The Buy with Prime program, first announced last April, allows Prime members to check out on other retailers’ sites using their Amazon account and receive free, two-day delivery. The service launched as an invite-only program, but will become available to all U.S. sellers by Jan. 31, Amazon said.
The e-retailer also announced a new add-on to the program that lets merchants show reviews and ratings from their Amazon listings on their sites.
The wider rollout of Buy with Prime comes as Amazon confronts slowing sales growth and an extended stretch of economic uncertainty, prompting CEO Andy Jassy to take a close look at the company’s expenses and execute the largest round of layoffs in its history. Amazon is now under pressure to find new revenue streams as its retail and cloud computing businesses have struggled to maintain the rapid expansion investors grew to expect, especially at the height of the pandemic.

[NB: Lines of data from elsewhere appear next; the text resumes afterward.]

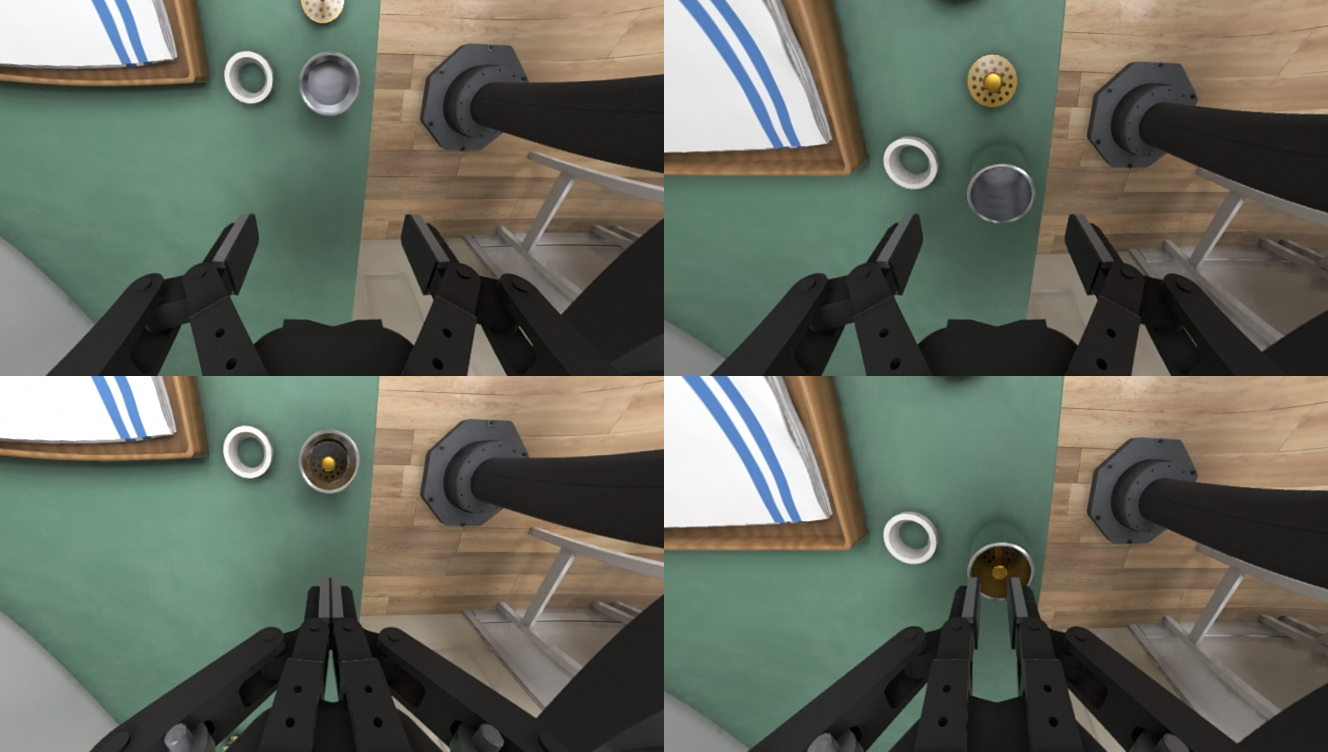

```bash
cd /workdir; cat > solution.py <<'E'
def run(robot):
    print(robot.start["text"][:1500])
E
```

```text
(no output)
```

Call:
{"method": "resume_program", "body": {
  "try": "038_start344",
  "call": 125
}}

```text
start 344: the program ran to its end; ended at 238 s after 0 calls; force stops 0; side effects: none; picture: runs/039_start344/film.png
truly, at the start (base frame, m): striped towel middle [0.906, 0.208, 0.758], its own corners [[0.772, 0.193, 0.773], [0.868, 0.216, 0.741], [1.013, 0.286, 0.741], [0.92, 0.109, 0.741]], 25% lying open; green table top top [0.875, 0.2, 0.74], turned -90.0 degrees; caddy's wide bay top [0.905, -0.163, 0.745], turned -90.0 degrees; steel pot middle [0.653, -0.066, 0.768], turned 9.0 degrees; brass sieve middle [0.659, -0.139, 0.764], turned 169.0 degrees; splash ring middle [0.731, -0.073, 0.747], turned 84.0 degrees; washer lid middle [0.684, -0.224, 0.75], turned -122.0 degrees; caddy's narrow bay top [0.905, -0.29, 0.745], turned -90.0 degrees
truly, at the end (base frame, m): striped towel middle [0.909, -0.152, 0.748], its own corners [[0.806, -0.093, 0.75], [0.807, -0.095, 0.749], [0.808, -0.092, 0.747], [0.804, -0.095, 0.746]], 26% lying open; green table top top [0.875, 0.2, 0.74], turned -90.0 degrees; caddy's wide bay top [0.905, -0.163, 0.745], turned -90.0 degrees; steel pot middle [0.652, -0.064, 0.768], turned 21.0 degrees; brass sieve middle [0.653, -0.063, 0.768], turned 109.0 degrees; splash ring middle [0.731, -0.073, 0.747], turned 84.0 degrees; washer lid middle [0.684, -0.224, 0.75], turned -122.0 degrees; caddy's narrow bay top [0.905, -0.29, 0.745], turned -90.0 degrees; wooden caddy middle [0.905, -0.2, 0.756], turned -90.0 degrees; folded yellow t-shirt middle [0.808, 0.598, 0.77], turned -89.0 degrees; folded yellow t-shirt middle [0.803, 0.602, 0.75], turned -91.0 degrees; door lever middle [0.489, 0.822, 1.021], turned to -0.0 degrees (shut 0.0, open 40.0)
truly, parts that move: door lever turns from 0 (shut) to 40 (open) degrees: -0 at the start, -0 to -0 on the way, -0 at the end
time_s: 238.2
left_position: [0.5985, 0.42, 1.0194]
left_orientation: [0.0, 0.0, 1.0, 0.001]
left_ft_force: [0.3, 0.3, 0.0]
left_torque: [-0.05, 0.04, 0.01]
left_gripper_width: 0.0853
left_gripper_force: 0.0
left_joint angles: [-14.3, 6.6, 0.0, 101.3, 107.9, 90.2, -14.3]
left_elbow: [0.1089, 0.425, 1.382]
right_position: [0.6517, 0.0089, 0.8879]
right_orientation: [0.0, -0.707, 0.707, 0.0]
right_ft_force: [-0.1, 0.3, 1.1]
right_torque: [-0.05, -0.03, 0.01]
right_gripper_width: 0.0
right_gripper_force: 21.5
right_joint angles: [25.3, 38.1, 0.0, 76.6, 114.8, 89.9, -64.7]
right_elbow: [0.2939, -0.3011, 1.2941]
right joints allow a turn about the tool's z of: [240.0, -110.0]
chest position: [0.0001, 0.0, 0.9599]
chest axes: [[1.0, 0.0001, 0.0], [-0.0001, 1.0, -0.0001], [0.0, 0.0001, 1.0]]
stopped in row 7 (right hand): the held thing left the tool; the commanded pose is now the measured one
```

Amazon did not disclose how much it charges merchants to use Buy with Prime. The company said pricing includes fulfillment and storage fees, which can differ depending on the sellers’ inventory.
Amazon’s third-party marketplace has become the centerpiece of its dominant e-commerce business, accounting for more than half of its retail sales. The company also makes money from charging sellers to ship and store their goods in its warehouses, collecting commissions and other add-on services. Revenue from third-party seller services surged 18% in the third quarter from a year earlier to $28.7 billion.
Buy with Prime stands to put Amazon in more direct competition with the likes of Shopify and BigCommerce, which have appealed to sellers looking to grow their online presence by offering them tools to manage their direct-to-consumer websites.
The reviews add-on, which Buy with Prime members can use at no extra cost, is the “first foray” into expanding the program with additional features, said Buy with Prime Vice President Peter Larsen.
Sellers cannot control the reviews that show up on their websites — for instance, they can’t cull negative reviews — in order to keep the feature trustworthy.